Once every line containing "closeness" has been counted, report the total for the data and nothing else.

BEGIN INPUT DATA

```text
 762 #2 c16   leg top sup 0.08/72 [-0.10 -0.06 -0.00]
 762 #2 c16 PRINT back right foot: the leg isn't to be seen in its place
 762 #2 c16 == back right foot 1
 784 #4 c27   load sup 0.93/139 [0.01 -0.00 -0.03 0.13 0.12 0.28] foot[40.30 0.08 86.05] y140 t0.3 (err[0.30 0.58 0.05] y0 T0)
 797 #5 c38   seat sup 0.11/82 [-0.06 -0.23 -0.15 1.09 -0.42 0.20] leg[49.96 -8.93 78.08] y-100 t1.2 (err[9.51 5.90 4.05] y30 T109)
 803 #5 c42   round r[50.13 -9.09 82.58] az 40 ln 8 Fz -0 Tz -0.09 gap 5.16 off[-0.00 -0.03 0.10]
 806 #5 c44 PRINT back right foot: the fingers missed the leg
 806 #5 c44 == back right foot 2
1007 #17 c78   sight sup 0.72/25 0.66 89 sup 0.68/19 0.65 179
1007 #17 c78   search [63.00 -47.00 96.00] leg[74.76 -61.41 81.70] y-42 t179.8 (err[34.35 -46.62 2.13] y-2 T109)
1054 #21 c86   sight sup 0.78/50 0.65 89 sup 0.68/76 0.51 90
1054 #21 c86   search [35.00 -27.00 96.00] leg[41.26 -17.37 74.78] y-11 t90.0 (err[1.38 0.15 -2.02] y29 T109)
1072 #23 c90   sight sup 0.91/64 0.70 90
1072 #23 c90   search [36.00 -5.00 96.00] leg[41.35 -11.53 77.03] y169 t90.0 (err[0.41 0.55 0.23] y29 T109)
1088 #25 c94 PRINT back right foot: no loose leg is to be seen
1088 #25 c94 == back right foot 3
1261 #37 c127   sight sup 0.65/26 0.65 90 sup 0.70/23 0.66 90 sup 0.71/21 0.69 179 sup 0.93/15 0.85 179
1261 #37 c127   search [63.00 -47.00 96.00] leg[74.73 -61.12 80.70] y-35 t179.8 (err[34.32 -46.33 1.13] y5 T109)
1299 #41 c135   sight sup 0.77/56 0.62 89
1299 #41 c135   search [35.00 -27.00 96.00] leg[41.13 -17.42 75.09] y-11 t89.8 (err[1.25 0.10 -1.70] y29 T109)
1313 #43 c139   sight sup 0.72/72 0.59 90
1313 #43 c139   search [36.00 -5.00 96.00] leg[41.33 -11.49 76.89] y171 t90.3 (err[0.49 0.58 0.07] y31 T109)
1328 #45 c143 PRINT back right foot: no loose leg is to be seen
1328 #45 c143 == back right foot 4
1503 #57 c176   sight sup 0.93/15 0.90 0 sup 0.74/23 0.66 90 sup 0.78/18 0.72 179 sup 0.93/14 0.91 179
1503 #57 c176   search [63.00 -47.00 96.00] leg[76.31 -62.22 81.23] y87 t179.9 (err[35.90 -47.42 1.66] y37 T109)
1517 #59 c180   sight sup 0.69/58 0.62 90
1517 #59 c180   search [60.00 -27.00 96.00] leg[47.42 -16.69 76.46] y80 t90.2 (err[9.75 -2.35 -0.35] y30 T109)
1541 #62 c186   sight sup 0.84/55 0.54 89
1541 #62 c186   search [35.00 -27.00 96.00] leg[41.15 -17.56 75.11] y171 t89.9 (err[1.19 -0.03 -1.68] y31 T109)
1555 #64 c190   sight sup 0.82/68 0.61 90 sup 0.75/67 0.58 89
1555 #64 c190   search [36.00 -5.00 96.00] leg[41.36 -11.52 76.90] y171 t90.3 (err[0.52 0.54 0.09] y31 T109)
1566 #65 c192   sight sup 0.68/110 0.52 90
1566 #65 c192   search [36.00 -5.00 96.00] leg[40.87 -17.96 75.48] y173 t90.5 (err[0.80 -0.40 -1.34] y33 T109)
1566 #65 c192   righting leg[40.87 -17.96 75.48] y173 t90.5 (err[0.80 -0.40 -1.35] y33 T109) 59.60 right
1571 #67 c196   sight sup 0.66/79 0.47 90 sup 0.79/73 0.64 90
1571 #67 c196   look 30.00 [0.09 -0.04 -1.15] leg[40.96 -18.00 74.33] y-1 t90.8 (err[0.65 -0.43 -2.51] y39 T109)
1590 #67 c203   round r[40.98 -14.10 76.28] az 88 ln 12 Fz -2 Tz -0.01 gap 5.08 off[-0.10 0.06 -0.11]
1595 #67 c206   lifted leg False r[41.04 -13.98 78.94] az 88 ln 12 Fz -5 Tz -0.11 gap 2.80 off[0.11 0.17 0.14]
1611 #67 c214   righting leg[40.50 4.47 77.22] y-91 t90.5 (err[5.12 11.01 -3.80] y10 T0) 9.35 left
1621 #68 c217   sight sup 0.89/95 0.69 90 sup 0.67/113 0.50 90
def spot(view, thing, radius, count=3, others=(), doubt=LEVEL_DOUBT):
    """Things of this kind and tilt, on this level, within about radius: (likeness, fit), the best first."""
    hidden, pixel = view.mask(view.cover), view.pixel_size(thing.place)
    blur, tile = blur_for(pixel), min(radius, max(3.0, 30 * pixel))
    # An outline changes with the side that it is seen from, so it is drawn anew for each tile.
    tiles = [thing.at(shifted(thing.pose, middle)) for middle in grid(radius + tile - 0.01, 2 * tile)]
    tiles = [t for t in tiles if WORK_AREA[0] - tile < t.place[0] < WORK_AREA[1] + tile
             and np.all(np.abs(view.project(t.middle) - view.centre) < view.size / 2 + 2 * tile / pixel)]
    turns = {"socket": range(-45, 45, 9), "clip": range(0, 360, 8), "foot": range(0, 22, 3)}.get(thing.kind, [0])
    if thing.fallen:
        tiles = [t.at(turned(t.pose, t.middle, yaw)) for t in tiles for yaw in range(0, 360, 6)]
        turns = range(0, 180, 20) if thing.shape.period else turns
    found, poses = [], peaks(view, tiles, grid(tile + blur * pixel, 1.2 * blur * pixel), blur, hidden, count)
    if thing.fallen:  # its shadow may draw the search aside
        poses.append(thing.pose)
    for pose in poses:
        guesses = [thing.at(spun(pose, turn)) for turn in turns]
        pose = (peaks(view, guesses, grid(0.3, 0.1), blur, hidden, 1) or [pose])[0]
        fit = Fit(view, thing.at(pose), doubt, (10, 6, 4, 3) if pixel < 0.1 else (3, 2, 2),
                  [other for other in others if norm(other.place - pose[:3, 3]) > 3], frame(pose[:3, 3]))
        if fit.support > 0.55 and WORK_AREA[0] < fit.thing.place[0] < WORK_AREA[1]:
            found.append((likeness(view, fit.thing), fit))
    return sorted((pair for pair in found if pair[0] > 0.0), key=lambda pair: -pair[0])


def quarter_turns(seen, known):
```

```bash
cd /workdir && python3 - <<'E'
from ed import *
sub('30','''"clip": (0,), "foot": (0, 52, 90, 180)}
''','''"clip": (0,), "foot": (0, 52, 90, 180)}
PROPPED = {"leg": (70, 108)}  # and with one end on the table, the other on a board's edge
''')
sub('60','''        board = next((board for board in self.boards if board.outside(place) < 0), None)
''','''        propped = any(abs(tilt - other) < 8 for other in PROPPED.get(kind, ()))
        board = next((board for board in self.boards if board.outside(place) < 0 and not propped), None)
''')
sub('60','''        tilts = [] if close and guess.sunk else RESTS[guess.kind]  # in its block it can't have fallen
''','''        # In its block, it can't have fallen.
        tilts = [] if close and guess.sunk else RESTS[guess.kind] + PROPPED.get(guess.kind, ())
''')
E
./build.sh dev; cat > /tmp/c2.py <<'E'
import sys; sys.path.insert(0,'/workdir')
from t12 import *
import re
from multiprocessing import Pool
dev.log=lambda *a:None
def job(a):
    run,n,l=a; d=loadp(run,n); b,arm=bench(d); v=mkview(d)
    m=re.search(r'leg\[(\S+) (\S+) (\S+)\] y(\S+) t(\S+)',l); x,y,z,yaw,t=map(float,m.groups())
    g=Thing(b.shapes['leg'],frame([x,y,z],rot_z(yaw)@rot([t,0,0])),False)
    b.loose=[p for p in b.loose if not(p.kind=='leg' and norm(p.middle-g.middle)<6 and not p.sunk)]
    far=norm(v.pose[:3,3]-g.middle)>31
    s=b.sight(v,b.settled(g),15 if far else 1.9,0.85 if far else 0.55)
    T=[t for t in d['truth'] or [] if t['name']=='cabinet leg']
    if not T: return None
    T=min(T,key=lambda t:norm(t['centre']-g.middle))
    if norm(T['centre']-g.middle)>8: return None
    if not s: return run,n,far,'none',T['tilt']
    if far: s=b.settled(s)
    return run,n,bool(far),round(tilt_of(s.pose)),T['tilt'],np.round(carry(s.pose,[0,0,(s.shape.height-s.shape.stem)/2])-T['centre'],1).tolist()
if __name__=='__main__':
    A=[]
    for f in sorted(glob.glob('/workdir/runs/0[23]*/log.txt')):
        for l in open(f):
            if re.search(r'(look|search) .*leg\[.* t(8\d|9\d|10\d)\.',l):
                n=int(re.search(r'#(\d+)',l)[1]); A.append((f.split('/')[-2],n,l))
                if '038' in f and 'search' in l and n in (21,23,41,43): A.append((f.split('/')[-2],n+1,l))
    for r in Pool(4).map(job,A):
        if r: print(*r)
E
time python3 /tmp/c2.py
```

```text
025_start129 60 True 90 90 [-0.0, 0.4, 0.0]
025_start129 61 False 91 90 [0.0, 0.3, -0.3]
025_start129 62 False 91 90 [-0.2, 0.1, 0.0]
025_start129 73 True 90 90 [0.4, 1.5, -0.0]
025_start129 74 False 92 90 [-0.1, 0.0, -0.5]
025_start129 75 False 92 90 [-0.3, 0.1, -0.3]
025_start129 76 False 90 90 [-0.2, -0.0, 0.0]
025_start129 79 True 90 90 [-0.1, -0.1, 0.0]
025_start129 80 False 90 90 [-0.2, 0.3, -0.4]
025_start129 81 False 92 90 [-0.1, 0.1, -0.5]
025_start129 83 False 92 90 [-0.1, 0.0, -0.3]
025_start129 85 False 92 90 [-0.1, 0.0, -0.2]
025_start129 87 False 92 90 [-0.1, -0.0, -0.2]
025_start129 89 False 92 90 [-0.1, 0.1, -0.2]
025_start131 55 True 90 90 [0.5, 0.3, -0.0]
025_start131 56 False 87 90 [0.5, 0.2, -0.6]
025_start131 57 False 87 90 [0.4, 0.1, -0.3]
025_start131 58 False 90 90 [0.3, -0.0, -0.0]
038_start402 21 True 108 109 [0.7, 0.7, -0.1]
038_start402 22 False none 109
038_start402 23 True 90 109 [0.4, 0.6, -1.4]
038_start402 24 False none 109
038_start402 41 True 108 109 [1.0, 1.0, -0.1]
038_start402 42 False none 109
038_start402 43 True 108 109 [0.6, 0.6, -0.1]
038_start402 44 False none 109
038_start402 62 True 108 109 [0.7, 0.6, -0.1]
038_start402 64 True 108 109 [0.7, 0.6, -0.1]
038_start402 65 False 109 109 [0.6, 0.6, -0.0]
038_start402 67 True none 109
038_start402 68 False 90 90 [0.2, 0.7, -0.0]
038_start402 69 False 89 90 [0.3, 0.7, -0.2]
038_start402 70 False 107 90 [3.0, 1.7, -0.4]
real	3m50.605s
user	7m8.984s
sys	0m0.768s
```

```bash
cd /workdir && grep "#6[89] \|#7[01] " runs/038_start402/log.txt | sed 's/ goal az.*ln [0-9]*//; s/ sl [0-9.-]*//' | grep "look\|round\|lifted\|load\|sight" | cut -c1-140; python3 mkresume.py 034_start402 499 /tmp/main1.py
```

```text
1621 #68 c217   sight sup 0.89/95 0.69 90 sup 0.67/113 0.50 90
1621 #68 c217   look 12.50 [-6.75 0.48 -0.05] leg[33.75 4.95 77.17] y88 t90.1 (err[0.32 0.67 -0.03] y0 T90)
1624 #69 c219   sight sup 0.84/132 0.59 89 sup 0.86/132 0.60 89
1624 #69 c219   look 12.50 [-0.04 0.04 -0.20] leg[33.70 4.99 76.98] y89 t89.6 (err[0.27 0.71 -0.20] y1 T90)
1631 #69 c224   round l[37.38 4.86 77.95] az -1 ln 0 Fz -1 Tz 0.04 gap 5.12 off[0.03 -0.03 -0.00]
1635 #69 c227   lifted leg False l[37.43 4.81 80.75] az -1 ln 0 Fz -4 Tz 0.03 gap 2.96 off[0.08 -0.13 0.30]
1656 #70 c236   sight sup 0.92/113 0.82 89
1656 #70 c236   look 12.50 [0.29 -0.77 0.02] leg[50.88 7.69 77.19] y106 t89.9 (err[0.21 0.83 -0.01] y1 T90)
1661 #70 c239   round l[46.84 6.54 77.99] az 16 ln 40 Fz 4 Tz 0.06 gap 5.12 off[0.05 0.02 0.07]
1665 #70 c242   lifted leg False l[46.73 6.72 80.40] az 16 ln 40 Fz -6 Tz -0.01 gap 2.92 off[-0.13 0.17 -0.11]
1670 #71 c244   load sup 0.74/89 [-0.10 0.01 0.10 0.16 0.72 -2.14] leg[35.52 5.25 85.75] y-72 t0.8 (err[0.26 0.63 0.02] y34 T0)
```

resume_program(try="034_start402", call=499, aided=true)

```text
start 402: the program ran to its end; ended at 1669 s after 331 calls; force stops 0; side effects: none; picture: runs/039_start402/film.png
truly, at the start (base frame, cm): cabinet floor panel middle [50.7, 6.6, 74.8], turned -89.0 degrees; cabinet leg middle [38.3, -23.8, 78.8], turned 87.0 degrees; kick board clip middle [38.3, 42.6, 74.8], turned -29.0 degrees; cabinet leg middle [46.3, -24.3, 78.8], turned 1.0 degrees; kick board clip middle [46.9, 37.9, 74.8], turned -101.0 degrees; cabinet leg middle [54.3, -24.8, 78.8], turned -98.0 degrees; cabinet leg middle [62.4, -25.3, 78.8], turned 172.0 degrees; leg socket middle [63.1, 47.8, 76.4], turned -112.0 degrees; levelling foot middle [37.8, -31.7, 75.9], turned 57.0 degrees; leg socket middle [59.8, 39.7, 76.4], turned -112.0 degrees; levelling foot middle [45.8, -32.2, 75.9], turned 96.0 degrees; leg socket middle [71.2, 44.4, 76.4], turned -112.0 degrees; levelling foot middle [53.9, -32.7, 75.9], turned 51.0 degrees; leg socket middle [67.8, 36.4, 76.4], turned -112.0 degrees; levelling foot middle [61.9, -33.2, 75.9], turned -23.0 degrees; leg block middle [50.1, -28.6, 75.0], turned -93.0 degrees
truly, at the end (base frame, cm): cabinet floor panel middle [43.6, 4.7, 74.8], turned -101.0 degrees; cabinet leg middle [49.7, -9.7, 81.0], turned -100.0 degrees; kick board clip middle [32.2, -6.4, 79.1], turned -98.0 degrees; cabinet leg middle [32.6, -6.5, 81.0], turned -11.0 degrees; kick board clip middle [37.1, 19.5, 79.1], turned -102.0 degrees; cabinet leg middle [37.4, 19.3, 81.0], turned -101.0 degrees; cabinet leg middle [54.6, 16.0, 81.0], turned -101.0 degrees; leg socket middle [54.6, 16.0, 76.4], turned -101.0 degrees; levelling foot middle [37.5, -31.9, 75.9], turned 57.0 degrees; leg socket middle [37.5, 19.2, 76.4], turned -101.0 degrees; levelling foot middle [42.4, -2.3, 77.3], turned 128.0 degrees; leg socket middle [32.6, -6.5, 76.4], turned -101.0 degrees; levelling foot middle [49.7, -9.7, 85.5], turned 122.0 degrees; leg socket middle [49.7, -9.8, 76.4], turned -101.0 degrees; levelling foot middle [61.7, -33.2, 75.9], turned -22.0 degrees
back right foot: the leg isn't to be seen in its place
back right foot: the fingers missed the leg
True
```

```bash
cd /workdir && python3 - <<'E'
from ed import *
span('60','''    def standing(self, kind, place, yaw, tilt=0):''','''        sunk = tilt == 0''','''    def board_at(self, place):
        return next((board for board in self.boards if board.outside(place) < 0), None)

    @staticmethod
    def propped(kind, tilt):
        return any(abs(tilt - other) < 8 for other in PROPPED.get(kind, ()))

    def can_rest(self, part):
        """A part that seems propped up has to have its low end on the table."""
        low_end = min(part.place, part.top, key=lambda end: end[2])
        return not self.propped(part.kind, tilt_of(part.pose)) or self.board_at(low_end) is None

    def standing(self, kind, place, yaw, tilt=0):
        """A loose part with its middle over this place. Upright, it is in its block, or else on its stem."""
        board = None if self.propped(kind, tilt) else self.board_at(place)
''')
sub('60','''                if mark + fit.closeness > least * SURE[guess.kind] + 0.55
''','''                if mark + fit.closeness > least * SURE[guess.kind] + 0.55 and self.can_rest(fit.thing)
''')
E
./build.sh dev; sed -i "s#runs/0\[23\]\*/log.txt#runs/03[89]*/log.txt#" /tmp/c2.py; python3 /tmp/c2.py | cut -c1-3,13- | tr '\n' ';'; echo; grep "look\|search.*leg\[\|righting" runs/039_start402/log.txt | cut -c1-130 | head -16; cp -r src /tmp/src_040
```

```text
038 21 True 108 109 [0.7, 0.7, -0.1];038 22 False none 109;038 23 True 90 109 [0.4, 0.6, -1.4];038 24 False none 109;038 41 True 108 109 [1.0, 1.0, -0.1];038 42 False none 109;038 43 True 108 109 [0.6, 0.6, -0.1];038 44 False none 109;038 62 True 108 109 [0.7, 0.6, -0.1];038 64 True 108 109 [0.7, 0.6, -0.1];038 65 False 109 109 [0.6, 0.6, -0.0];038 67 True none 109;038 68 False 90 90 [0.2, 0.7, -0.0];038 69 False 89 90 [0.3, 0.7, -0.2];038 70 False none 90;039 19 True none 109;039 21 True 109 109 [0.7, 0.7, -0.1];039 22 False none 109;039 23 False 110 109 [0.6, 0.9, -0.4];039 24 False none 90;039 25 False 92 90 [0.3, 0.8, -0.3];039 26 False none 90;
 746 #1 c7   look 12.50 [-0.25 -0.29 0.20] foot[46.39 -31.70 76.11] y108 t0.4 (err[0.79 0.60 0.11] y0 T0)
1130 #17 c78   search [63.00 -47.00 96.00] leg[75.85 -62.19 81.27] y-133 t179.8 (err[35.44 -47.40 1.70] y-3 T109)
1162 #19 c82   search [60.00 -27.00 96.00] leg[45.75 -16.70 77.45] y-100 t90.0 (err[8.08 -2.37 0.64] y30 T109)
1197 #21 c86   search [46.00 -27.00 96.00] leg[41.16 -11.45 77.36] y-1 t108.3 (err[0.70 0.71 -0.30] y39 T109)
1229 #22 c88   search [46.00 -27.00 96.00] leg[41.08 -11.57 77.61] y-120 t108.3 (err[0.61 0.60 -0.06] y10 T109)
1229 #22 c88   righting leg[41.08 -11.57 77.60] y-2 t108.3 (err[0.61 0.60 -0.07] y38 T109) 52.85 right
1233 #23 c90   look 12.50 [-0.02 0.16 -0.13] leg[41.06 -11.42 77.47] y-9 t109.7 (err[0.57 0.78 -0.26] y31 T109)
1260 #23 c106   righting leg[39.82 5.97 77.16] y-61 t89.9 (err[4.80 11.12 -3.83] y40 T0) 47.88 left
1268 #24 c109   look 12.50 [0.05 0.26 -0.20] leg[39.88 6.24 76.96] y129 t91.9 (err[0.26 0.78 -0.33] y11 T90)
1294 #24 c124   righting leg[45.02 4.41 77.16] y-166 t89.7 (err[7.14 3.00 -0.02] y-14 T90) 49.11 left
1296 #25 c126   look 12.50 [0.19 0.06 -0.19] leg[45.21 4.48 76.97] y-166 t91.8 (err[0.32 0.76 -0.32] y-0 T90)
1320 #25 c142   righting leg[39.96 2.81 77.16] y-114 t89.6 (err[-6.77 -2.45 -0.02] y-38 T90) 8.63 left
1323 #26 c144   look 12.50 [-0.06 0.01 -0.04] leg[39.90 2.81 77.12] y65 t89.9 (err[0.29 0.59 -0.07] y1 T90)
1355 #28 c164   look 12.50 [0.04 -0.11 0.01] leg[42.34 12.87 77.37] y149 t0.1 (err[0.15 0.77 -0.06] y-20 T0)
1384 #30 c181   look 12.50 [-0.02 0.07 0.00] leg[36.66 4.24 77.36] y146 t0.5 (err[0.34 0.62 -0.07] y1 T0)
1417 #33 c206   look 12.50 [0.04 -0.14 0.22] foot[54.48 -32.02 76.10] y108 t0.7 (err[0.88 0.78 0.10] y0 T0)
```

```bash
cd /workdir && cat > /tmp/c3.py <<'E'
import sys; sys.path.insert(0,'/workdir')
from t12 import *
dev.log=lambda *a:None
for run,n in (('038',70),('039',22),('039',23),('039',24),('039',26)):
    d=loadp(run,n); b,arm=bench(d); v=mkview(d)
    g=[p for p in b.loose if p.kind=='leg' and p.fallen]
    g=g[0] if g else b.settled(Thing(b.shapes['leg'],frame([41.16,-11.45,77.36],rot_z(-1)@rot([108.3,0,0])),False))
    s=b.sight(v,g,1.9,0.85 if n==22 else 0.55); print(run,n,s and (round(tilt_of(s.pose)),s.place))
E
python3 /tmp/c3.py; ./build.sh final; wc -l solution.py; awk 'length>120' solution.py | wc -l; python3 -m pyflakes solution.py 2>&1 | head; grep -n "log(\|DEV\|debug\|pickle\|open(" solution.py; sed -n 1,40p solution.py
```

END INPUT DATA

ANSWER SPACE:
2